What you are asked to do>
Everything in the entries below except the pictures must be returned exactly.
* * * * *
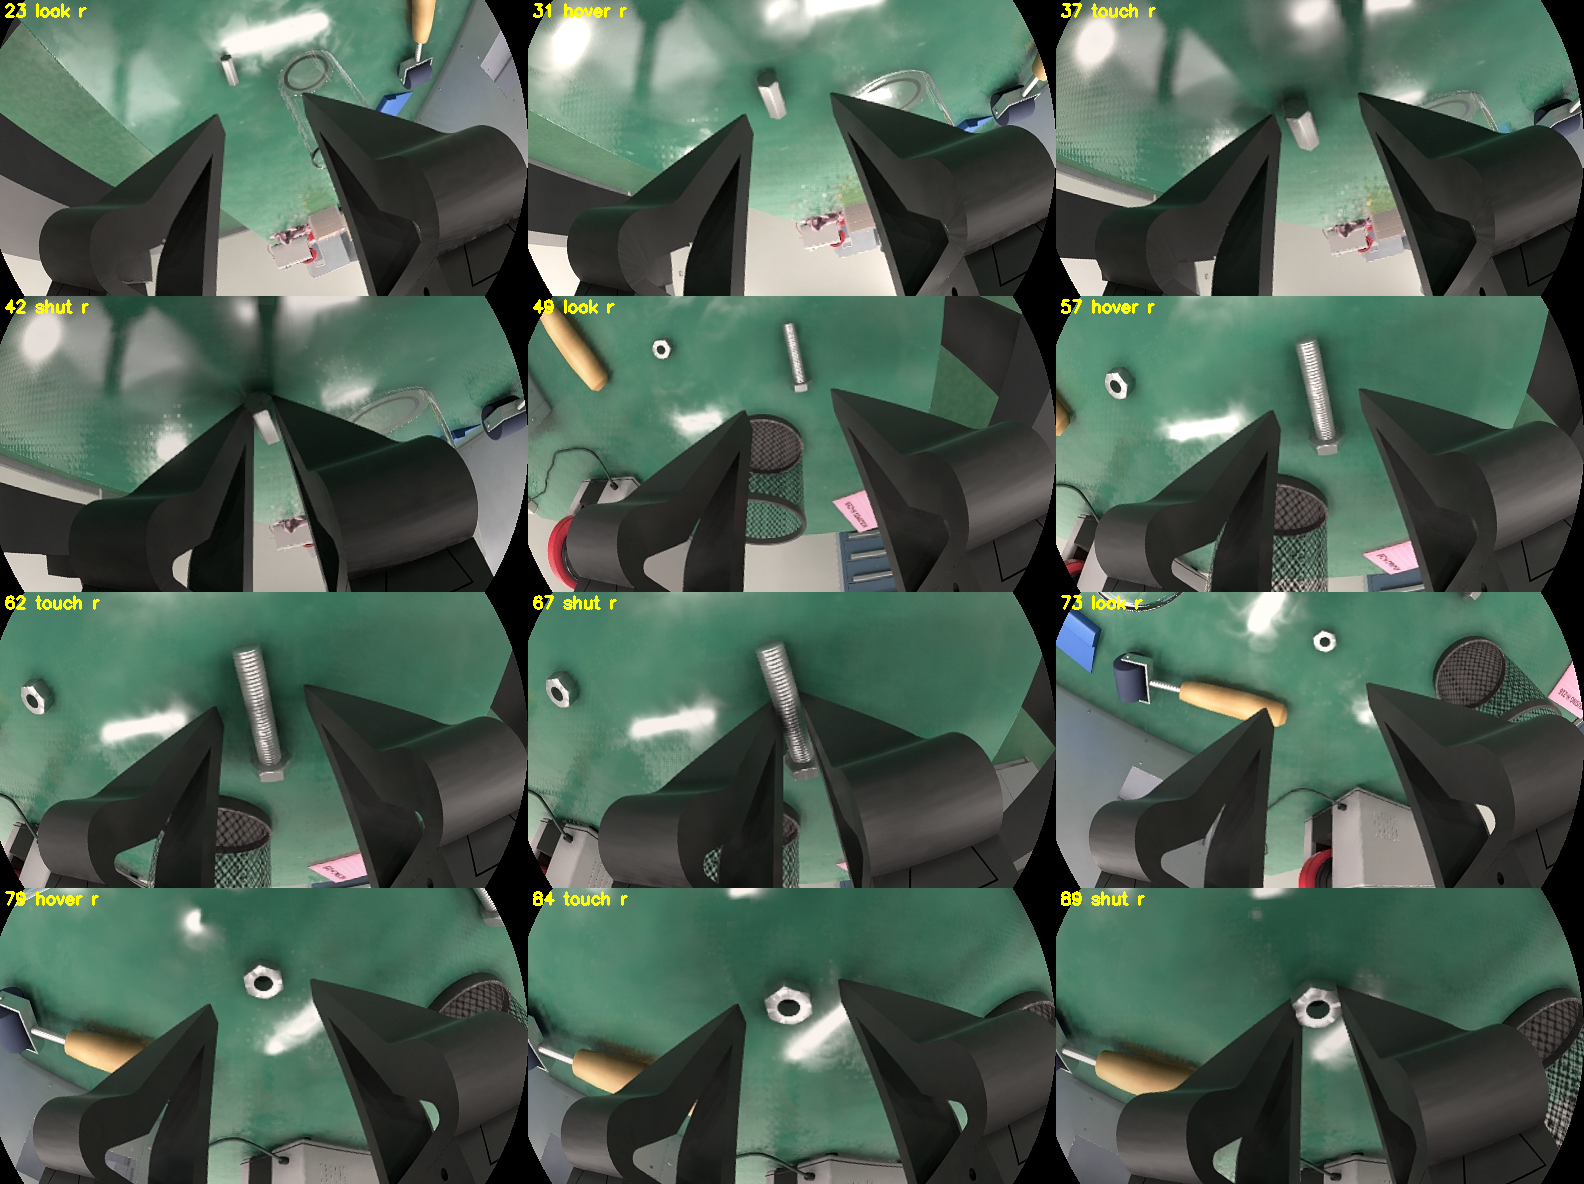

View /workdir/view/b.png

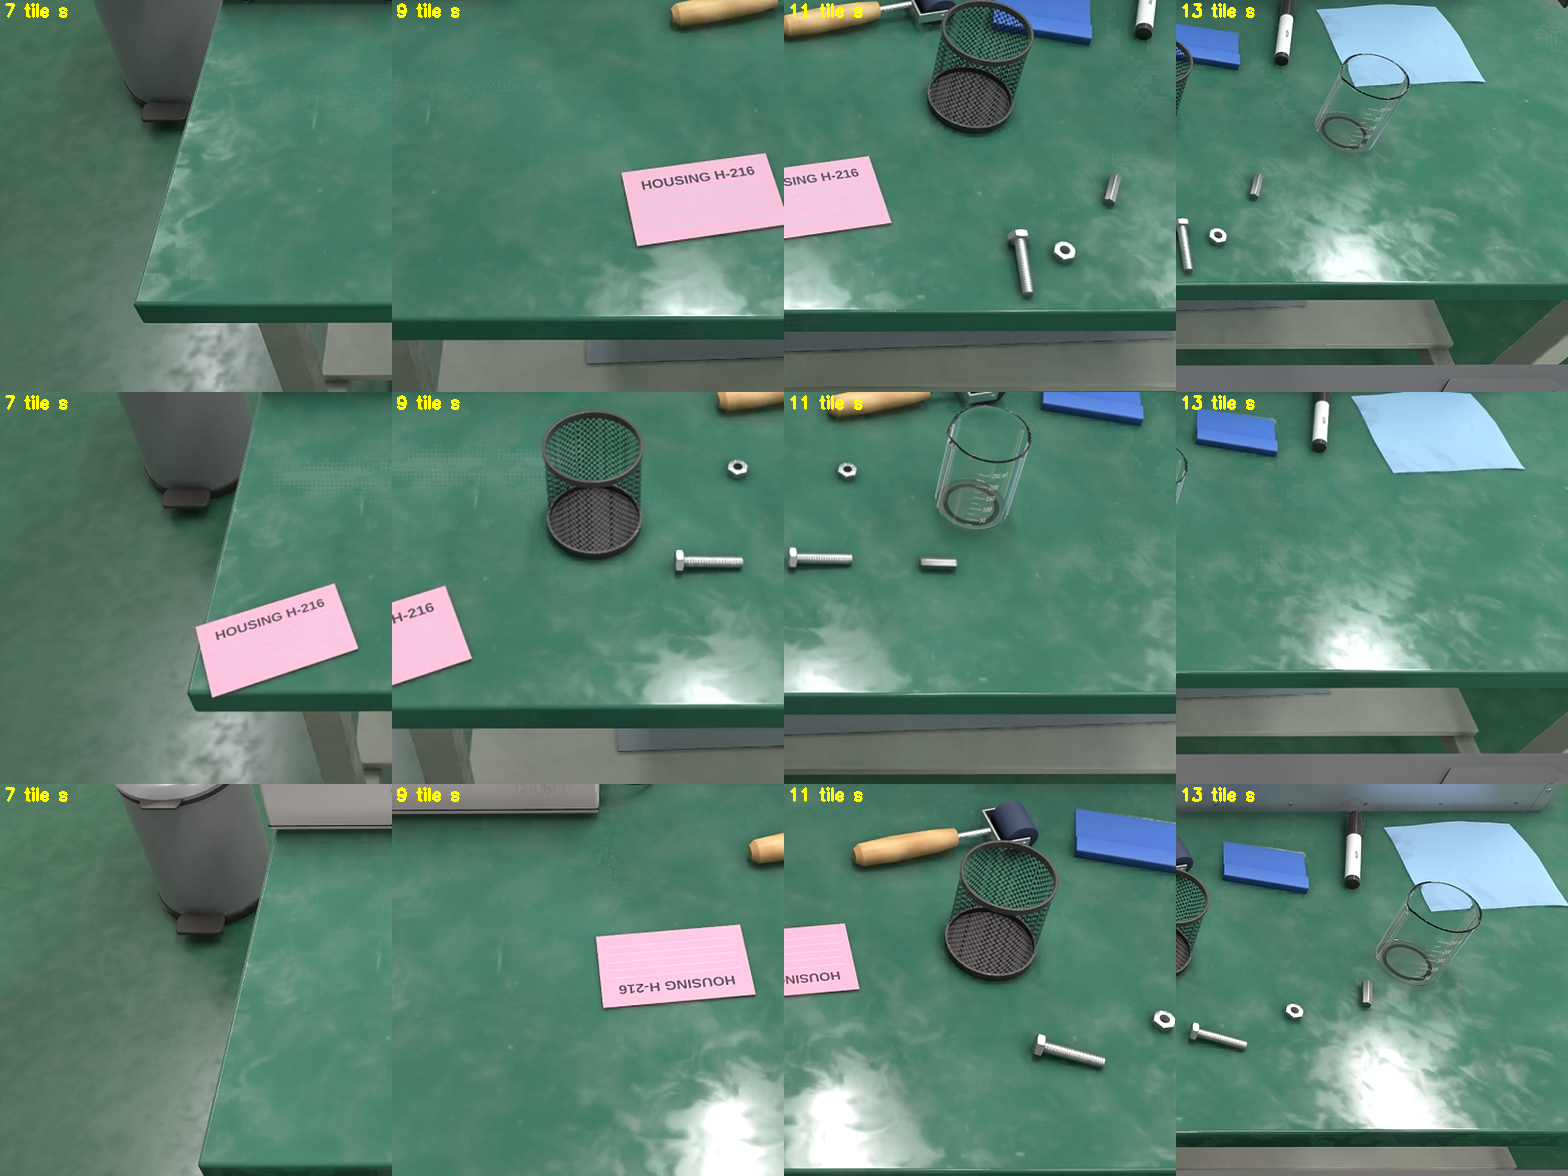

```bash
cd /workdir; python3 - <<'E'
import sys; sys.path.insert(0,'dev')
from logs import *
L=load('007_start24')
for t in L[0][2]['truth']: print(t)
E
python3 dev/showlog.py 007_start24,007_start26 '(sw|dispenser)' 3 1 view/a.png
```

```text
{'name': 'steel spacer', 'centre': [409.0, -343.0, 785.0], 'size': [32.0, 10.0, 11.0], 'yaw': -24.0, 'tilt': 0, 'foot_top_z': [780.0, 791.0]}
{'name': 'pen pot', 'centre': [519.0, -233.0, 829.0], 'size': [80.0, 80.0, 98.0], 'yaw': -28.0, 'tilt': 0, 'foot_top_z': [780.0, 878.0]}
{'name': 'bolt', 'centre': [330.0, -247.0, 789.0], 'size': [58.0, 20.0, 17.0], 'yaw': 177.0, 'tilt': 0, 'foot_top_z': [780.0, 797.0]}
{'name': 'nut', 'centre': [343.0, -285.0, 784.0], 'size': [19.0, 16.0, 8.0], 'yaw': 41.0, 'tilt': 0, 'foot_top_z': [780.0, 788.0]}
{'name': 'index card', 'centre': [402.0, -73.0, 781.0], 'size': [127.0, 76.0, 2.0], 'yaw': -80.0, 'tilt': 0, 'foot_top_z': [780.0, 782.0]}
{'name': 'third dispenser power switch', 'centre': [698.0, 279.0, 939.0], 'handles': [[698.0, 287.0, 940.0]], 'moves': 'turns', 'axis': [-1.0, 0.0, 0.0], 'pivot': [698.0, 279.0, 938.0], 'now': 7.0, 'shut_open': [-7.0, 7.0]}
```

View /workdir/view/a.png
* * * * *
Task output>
View /workdir/view/b.png


```bash
cd /workdir; python3 - <<'E'
import sys; sys.path.insert(0,'dev')
from logs import *
L=load('007_start24')
for t in L[0][2]['truth']: print(t)
E
python3 dev/showlog.py 007_start24,007_start26 '(sw|dispenser)' 3 1 view/a.png
```

```text
{'name': 'steel spacer', 'centre': [409.0, -343.0, 785.0], 'size': [32.0, 10.0, 11.0], 'yaw': -24.0, 'tilt': 0, 'foot_top_z': [780.0, 791.0]}
{'name': 'pen pot', 'centre': [519.0, -233.0, 829.0], 'size': [80.0, 80.0, 98.0], 'yaw': -28.0, 'tilt': 0, 'foot_top_z': [780.0, 878.0]}
{'name': 'bolt', 'centre': [330.0, -247.0, 789.0], 'size': [58.0, 20.0, 17.0], 'yaw': 177.0, 'tilt': 0, 'foot_top_z': [780.0, 797.0]}
{'name': 'nut', 'centre': [343.0, -285.0, 784.0], 'size': [19.0, 16.0, 8.0], 'yaw': 41.0, 'tilt': 0, 'foot_top_z': [780.0, 788.0]}
{'name': 'index card', 'centre': [402.0, -73.0, 781.0], 'size': [127.0, 76.0, 2.0], 'yaw': -80.0, 'tilt': 0, 'foot_top_z': [780.0, 782.0]}
{'name': 'third dispenser power switch', 'centre': [698.0, 279.0, 939.0], 'handles': [[698.0, 287.0, 940.0]], 'moves': 'turns', 'axis': [-1.0, 0.0, 0.0], 'pivot': [698.0, 279.0, 938.0], 'now': 7.0, 'shut_open': [-7.0, 7.0]}
```

View /workdir/view/a.png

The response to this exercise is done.